Most programmers like their own code and don't like code from other people. It happens for 2 reasons. First of all we all understand the code that we wrong better, it's something that we created on our own. This is normal to like what you create. But code from other people is often not clear for us, it takes time to understand it, even if it's good code we want to write it differently.

And actually it's a big problem. In other professions you don't go and change what other people did just because you don't like it for example while building a house but for some reason it is totally fine to change or rewrite the code of other people.

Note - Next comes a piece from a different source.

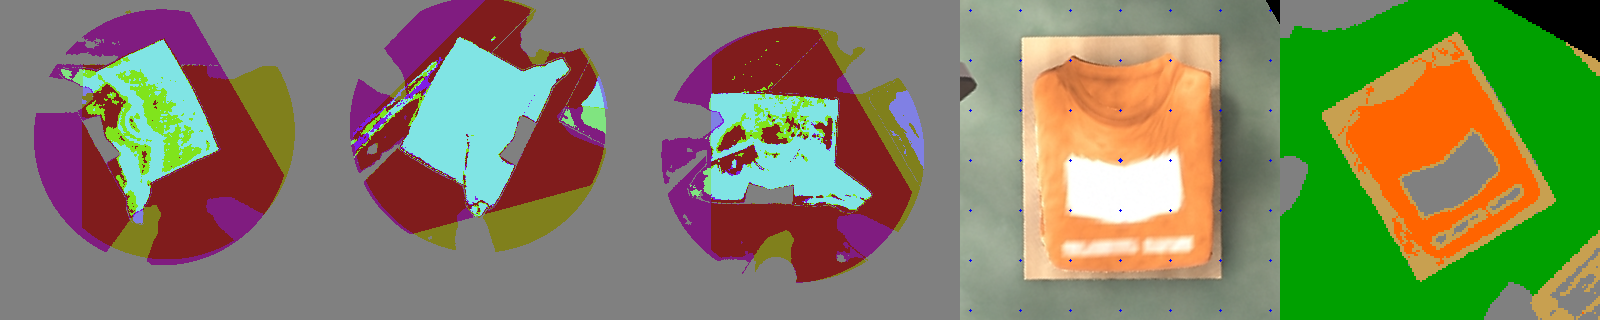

Here are some important thoughts from 10 years of experience:
- You don't need to like code of other people but either you don't need to change it without reason
- The reason to change the code is: it's not working, it's not fast enough and it will be a bottle neck, it's so unreadable that it's not possible to support. And it's better to change the code before it was merged to the main development branch
- You also need to be good at reading and understanding code of any complexity and it should not matter how bad the code is

We need to refactor everything

Which brings us to the next point. We don't need to refactor everything. It's a bad habits to come to new company see the code and say "This code is bad we must rewrite the whole application". Most programmers like to rewrite everything because they think that their code will be simpler, easier to support and better. Here is a truth: "Business doesn't need your refactoring. Project should work, don't be super buggy and new features should be implemented in the reasonable time". There should always be reasonsing about refactoring. Project is slow or it's impossible to build new features without breaking what is build are the main realistic reasons to refactor something. The reasons like "Code is bad", "This framework is better", "I can't understand the code" are not a valid reasons to refactor anything.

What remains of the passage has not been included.